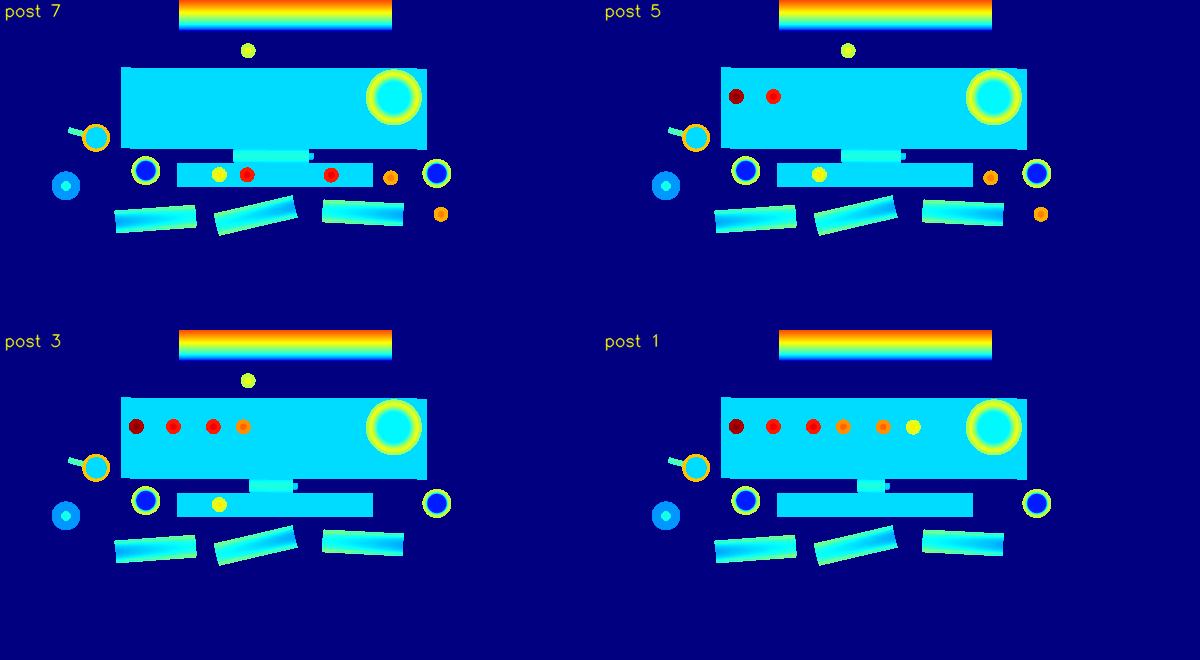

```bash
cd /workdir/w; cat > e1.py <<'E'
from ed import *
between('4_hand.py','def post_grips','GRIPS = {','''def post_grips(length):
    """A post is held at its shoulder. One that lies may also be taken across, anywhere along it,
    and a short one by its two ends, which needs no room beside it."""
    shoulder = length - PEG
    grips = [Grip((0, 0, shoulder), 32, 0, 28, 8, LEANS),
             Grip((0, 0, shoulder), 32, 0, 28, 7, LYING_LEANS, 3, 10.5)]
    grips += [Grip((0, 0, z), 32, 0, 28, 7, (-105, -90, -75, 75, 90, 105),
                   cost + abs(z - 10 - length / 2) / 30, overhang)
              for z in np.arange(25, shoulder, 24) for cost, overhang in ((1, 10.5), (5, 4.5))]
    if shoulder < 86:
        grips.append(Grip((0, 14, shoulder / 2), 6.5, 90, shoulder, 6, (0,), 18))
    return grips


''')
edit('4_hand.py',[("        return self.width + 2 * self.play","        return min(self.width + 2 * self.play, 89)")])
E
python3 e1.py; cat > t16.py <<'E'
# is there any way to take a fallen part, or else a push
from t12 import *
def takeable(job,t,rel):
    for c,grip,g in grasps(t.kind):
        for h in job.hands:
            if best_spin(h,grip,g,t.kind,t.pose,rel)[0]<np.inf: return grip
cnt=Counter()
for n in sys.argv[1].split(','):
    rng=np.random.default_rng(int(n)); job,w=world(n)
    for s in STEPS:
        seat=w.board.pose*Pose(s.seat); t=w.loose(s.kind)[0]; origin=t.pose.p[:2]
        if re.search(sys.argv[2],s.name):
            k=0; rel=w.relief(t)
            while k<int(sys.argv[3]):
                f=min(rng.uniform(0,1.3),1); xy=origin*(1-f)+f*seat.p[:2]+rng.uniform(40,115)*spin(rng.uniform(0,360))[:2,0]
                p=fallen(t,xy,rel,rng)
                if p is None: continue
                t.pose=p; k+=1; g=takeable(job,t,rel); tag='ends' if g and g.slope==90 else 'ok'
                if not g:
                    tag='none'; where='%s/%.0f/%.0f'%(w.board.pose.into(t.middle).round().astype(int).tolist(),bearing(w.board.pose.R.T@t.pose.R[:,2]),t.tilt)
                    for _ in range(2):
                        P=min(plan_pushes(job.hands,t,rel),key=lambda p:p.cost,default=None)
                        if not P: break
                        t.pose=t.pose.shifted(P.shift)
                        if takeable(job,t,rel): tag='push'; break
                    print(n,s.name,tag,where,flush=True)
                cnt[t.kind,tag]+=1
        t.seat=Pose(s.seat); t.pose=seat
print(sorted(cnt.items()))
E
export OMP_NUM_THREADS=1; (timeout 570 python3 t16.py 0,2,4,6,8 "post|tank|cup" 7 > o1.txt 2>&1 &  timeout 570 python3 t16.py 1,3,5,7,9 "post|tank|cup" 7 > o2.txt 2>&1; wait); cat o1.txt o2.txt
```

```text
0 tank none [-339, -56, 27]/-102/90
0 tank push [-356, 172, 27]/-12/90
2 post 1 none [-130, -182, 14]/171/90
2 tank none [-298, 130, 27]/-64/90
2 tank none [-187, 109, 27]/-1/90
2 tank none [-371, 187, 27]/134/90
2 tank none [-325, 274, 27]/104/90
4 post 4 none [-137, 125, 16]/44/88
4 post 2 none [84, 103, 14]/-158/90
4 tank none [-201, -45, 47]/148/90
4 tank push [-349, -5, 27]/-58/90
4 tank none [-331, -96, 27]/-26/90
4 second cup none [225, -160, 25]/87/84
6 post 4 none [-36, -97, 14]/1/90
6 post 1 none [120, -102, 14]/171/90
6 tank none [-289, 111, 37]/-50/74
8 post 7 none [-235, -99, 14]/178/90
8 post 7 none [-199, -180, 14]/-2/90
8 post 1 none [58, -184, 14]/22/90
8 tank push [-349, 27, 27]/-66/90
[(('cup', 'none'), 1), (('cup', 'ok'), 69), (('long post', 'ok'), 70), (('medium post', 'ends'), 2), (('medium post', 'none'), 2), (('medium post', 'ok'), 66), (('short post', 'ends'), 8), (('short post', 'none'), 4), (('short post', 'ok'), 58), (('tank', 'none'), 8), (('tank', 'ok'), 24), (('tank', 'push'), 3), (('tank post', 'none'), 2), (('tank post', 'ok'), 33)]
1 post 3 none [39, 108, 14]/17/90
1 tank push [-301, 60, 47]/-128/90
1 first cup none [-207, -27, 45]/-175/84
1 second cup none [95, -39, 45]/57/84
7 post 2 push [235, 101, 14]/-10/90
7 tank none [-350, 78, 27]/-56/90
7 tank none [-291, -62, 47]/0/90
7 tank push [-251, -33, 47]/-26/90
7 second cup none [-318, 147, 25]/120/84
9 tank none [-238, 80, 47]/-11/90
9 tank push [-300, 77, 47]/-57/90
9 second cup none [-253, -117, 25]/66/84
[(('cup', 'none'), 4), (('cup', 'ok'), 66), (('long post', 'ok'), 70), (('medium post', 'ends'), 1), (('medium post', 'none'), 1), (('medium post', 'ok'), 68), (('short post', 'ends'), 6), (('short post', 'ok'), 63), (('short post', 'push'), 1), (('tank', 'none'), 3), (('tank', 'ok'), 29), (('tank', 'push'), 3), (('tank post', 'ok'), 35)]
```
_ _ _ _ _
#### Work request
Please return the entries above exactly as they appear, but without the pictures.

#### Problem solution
```bash
cd /workdir/w; cat > e1.py <<'E'
from ed import *
between('4_hand.py','def post_grips','GRIPS = {','''def post_grips(length):
    """A post is held at its shoulder. One that lies may also be taken across, anywhere along it,
    and a short one by its two ends, which needs no room beside it."""
    shoulder = length - PEG
    grips = [Grip((0, 0, shoulder), 32, 0, 28, 8, LEANS),
             Grip((0, 0, shoulder), 32, 0, 28, 7, LYING_LEANS, 3, 10.5)]
    grips += [Grip((0, 0, z), 32, 0, 28, 7, (-105, -90, -75, 75, 90, 105),
                   cost + abs(z - 10 - length / 2) / 30, overhang)
              for z in np.arange(25, shoulder, 24) for cost, overhang in ((1, 10.5), (5, 4.5))]
    if shoulder < 86:
        grips.append(Grip((0, 14, shoulder / 2), 6.5, 90, shoulder, 6, (0,), 18))
    return grips


''')
edit('4_hand.py',[("        return self.width + 2 * self.play","        return min(self.width + 2 * self.play, 89)")])
E
python3 e1.py; cat > t16.py <<'E'
# is there any way to take a fallen part, or else a push
from t12 import *
def takeable(job,t,rel):
    for c,grip,g in grasps(t.kind):
        for h in job.hands:
            if best_spin(h,grip,g,t.kind,t.pose,rel)[0]<np.inf: return grip
cnt=Counter()
for n in sys.argv[1].split(','):
    rng=np.random.default_rng(int(n)); job,w=world(n)
    for s in STEPS:
        seat=w.board.pose*Pose(s.seat); t=w.loose(s.kind)[0]; origin=t.pose.p[:2]
        if re.search(sys.argv[2],s.name):
            k=0; rel=w.relief(t)
            while k<int(sys.argv[3]):
                f=min(rng.uniform(0,1.3),1); xy=origin*(1-f)+f*seat.p[:2]+rng.uniform(40,115)*spin(rng.uniform(0,360))[:2,0]
                p=fallen(t,xy,rel,rng)
                if p is None: continue
                t.pose=p; k+=1; g=takeable(job,t,rel); tag='ends' if g and g.slope==90 else 'ok'
                if not g:
                    tag='none'; where='%s/%.0f/%.0f'%(w.board.pose.into(t.middle).round().astype(int).tolist(),bearing(w.board.pose.R.T@t.pose.R[:,2]),t.tilt)
                    for _ in range(2):
                        P=min(plan_pushes(job.hands,t,rel),key=lambda p:p.cost,default=None)
                        if not P: break
                        t.pose=t.pose.shifted(P.shift)
                        if takeable(job,t,rel): tag='push'; break
                    print(n,s.name,tag,where,flush=True)
                cnt[t.kind,tag]+=1
        t.seat=Pose(s.seat); t.pose=seat
print(sorted(cnt.items()))
E
export OMP_NUM_THREADS=1; (timeout 570 python3 t16.py 0,2,4,6,8 "post|tank|cup" 7 > o1.txt 2>&1 &  timeout 570 python3 t16.py 1,3,5,7,9 "post|tank|cup" 7 > o2.txt 2>&1; wait); cat o1.txt o2.txt
```

```text
0 tank none [-339, -56, 27]/-102/90
0 tank push [-356, 172, 27]/-12/90
2 post 1 none [-130, -182, 14]/171/90
2 tank none [-298, 130, 27]/-64/90
2 tank none [-187, 109, 27]/-1/90
2 tank none [-371, 187, 27]/134/90
2 tank none [-325, 274, 27]/104/90
4 post 4 none [-137, 125, 16]/44/88
4 post 2 none [84, 103, 14]/-158/90
4 tank none [-201, -45, 47]/148/90
4 tank push [-349, -5, 27]/-58/90
4 tank none [-331, -96, 27]/-26/90
4 second cup none [225, -160, 25]/87/84
6 post 4 none [-36, -97, 14]/1/90
6 post 1 none [120, -102, 14]/171/90
6 tank none [-289, 111, 37]/-50/74
8 post 7 none [-235, -99, 14]/178/90
8 post 7 none [-199, -180, 14]/-2/90
8 post 1 none [58, -184, 14]/22/90
8 tank push [-349, 27, 27]/-66/90
[(('cup', 'none'), 1), (('cup', 'ok'), 69), (('long post', 'ok'), 70), (('medium post', 'ends'), 2), (('medium post', 'none'), 2), (('medium post', 'ok'), 66), (('short post', 'ends'), 8), (('short post', 'none'), 4), (('short post', 'ok'), 58), (('tank', 'none'), 8), (('tank', 'ok'), 24), (('tank', 'push'), 3), (('tank post', 'none'), 2), (('tank post', 'ok'), 33)]
1 post 3 none [39, 108, 14]/17/90
1 tank push [-301, 60, 47]/-128/90
1 first cup none [-207, -27, 45]/-175/84
1 second cup none [95, -39, 45]/57/84
7 post 2 push [235, 101, 14]/-10/90
7 tank none [-350, 78, 27]/-56/90
7 tank none [-291, -62, 47]/0/90
7 tank push [-251, -33, 47]/-26/90
7 second cup none [-318, 147, 25]/120/84
9 tank none [-238, 80, 47]/-11/90
9 tank push [-300, 77, 47]/-57/90
9 second cup none [-253, -117, 25]/66/84
[(('cup', 'none'), 4), (('cup', 'ok'), 66), (('long post', 'ok'), 70), (('medium post', 'ends'), 1), (('medium post', 'none'), 1), (('medium post', 'ok'), 68), (('short post', 'ends'), 6), (('short post', 'ok'), 63), (('short post', 'push'), 1), (('tank', 'none'), 3), (('tank', 'ok'), 29), (('tank', 'push'), 3), (('tank post', 'ok'), 35)]
```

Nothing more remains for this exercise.